ACARUS GALVANICUS, OR ACARUS
OUR readers will remember the excitement caused in the year 1837 by the announcement, that Mr. Crosse, of Broomfield, had observed the developement of certain insects incident to the long-continued action of galvanism. Little additional information on this mysterious subject has since transpired, till Tuesday, the 15th instant, when a paper from Mr. Weekes, of Sandwich, was read before the London Electrical Society, detailing the successful repetition of Mr. Crosse's experiments. Among the cavilling which arose in connection with the original experiments, the possibility was urged that the ova of the insects might be in the air. Mr. Weekes's experiments were so conducted that this objection can be scarcely tenable. A well charred block of beech, containing a circular groove, to receive a bell-glass, was the base of the instrument. The groove was filled with mercury. A tumbler, containing the solution of silicate of potass, was beneath the bell; the silica was obtained by subjecting to a furnace heat a piece of fine black flint, obtained out of the centre of a "bowlder," selected from amongst those lying on the shore at Sandwich. The silica was united to the potass by a furnace heat; the result quenched in boiling water.
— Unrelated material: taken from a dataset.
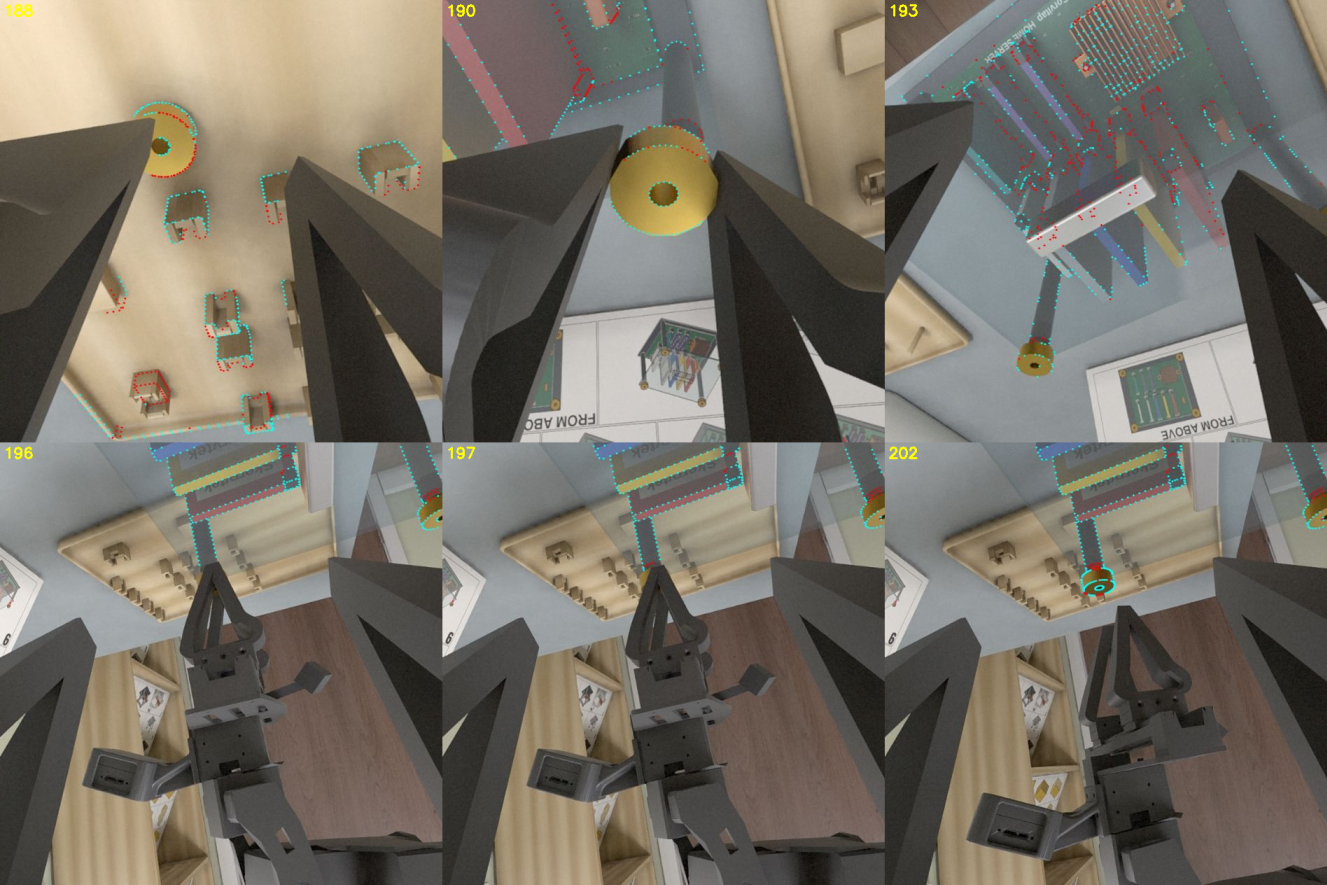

The solution was immediately covered and filtered under cover. All things being prepared, the voltaic current was sent through the solution on the 3rd of September, 1841; and from that date to the present time the apparatus has not been disturbed. At the end of October, 1841, the first insect was observed, on the 16th of November, five were discovered. Since that date insects have been repeatedly seen. We must not omit to mention that the bell-glass was placed in total darkness, the screen being only removed when the progress was being examined. Mr. Weekes mentioned that he had another apparatus in action, very similar to this, with the exception that the bell is filled with oxygen; aud expressed an anticipation that he should sooner or later detect insect life there. This expectation was realized a few days ago. In an appendix to his communication, dated February 27th, he states, that on the previous morning, he perceived eight or ten full-grown acari in vigorous locomotion on the inner surface of the air bell.-Times.